Psalm 66:16 – “Come and hear, all you who fear God, and I will tell what he has done for my soul.

The abundant work of God is not always external – it is more often internal.

INTERNAL ABUNDANCE

We walked away from that house fire with an abundance that could not have been given any other way. We watched how God provides for those who fear him. We watched as God used the Church to meet our needs. We watched as God restored what was lost. We watched as God taught us how quickly the things of earth can disappear in an instant. We watched as God kept our souls among the living, by giving us the most random way out of our burning house to safety. If the only abundance that came out of the fire would have been that we rebuilt the house and got all of our clothes and stuffed animals back, what a waste that would have been! We don’t live in that house, I can’t wear those clothes, and stuffed animals don’t mean much to me anymore. That lesson would have been so short-lived that it almost wasn’t worth the trouble.

But the abundance of the lessons we learned in our souls made is so that, while I wouldn’t wish a house fire on anyone, I am thankful that God gave us that gift.

TURNING IT UP TO 11

The trials and sorrows and sufferings that are attending you today are not signs that God has gone radio silent, or that he has somehow pulled back out of your story and moved on to someone else while you suffer – trials and sorrows are when God turns his voice up to 11 so you can hear him better. When life is easy and things are good, sometimes we have trouble hearing the Lord. So he turns up the amp a little through suffering.

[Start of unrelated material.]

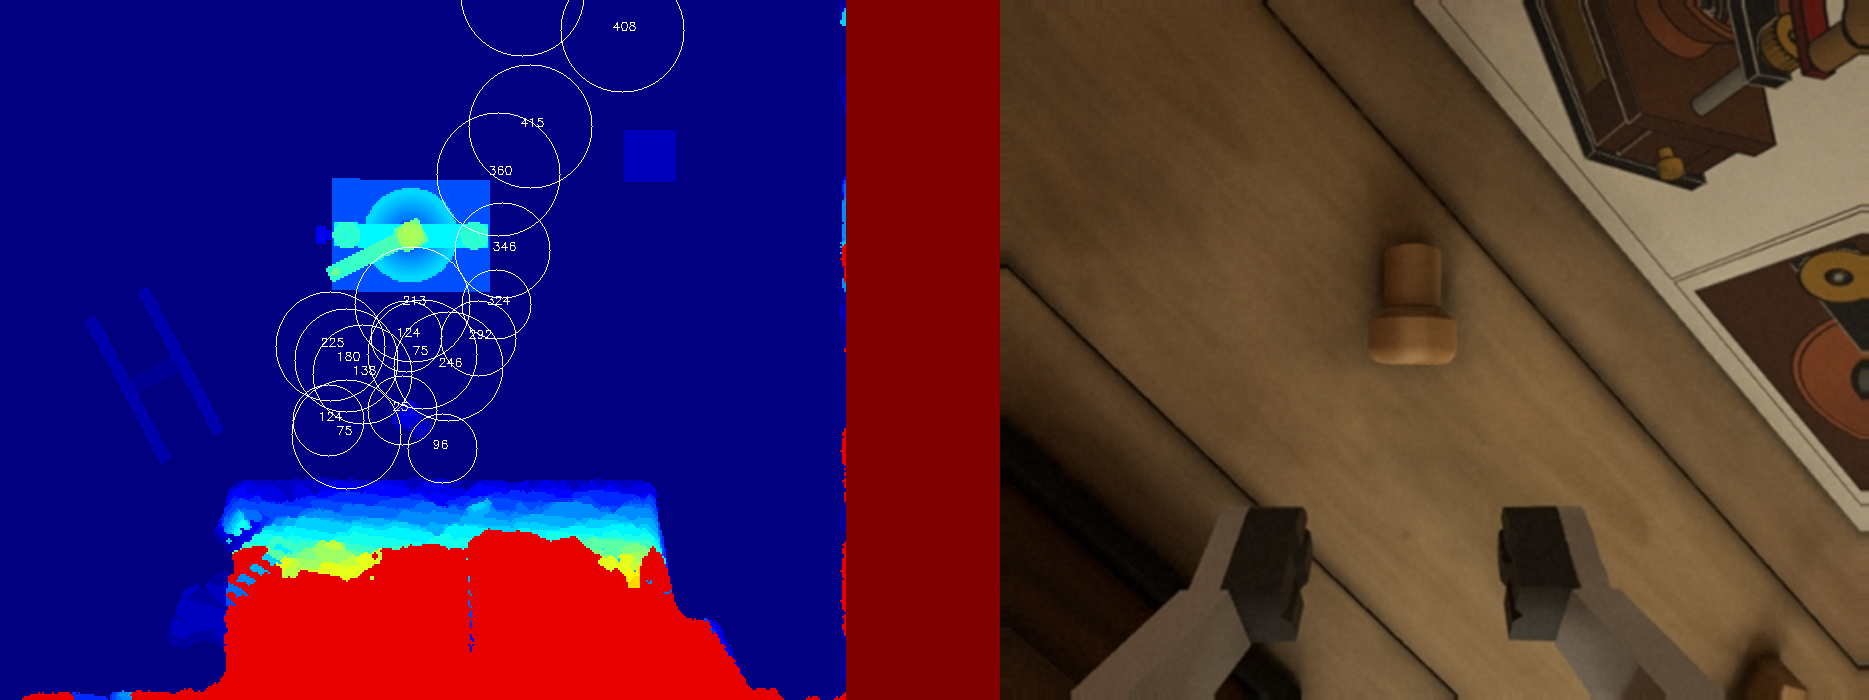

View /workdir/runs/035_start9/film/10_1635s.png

Trials are his cruel mercy, meant to move us to a place of abundance that could not be achieved any other way.

“If I had cherished iniquity in my heart, the Lord would not have listened. But truly God has listened; he has attended to the voice of my prayer.” Psalm 66:18-19

If all you are praying for is for things to get better, God might answer those prayers physically. Go on and ask for it. But if we can view trials as the magnifying glass to what is really in our hearts, and trust that God is for us, even in suffering, the abundance we will receive from the Lord is much longer lasting than just a quick fix of our circumstances. In fact, carrying us through suffering is God’s way of proving that we belong to him!

So when God turns the amp up to 11 in our lives, let our prayers be, “God deliver me from this situation – but search me, and know me. See if there is any offensive, idolatrous, unbelieving way in me, and show me the right way to go (Psalm 139:23,24).”

PRAYER

Lord, it’s hard for me to believe that trials are your way of showing me I am loved. But your word says it over and over, that trials are training sessions to purify me from sin. Thank you for not simply changing my circumstances to be what I want them to be. Thank you for teaching me deeper lessons in these trials than I could learn anywhere else. Help me to believe that you are good and you are for me. You’ve shown it to me in the person and work of Jesus, who underwent the worst trials, temptations, and crushing burden in human history when he took the sin of the world on his shoulders. Thank you for bringing me out into a place of abundance through his death and resurrection, and promising me my own resurrection on the other side of these trials. Help me not to cherish sin in my heart, but to repent and walk with you, knowing you will not let my feet slip. Amen.